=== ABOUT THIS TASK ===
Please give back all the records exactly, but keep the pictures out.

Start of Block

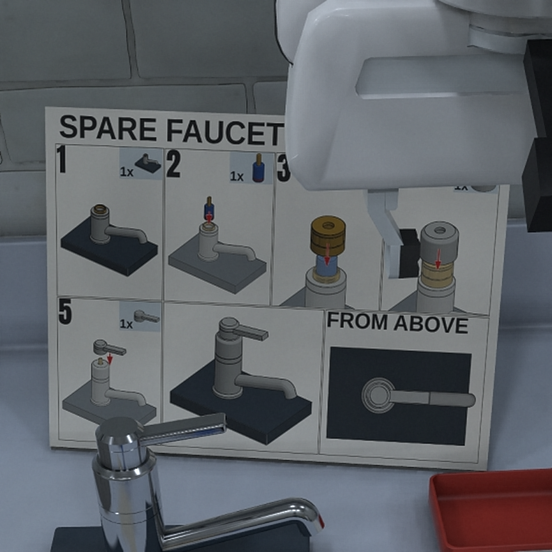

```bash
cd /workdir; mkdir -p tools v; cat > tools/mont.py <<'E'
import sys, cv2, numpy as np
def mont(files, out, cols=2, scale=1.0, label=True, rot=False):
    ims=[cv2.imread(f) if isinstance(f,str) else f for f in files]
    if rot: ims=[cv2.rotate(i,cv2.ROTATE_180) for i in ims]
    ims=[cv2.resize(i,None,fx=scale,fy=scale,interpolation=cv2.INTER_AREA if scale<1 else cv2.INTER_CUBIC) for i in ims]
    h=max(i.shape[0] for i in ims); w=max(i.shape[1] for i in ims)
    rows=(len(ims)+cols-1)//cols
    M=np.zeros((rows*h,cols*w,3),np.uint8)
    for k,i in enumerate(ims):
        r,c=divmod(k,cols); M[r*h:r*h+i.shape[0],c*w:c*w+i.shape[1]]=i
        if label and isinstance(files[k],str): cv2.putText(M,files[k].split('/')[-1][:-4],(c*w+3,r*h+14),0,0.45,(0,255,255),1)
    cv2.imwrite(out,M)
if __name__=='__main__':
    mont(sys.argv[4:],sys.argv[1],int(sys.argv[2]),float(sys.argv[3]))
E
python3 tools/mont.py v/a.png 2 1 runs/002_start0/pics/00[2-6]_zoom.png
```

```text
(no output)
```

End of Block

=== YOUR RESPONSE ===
```bash
cd /workdir; mkdir -p tools v; cat > tools/mont.py <<'E'
import sys, cv2, numpy as np
def mont(files, out, cols=2, scale=1.0, label=True, rot=False):
    ims=[cv2.imread(f) if isinstance(f,str) else f for f in files]
    if rot: ims=[cv2.rotate(i,cv2.ROTATE_180) for i in ims]
    ims=[cv2.resize(i,None,fx=scale,fy=scale,interpolation=cv2.INTER_AREA if scale<1 else cv2.INTER_CUBIC) for i in ims]
    h=max(i.shape[0] for i in ims); w=max(i.shape[1] for i in ims)
    rows=(len(ims)+cols-1)//cols
    M=np.zeros((rows*h,cols*w,3),np.uint8)
    for k,i in enumerate(ims):
        r,c=divmod(k,cols); M[r*h:r*h+i.shape[0],c*w:c*w+i.shape[1]]=i
        if label and isinstance(files[k],str): cv2.putText(M,files[k].split('/')[-1][:-4],(c*w+3,r*h+14),0,0.45,(0,255,255),1)
    cv2.imwrite(out,M)
if __name__=='__main__':
    mont(sys.argv[4:],sys.argv[1],int(sys.argv[2]),float(sys.argv[3]))
E
python3 tools/mont.py v/a.png 2 1 runs/002_start0/pics/00[2-6]_zoom.png
```

```text
(no output)
```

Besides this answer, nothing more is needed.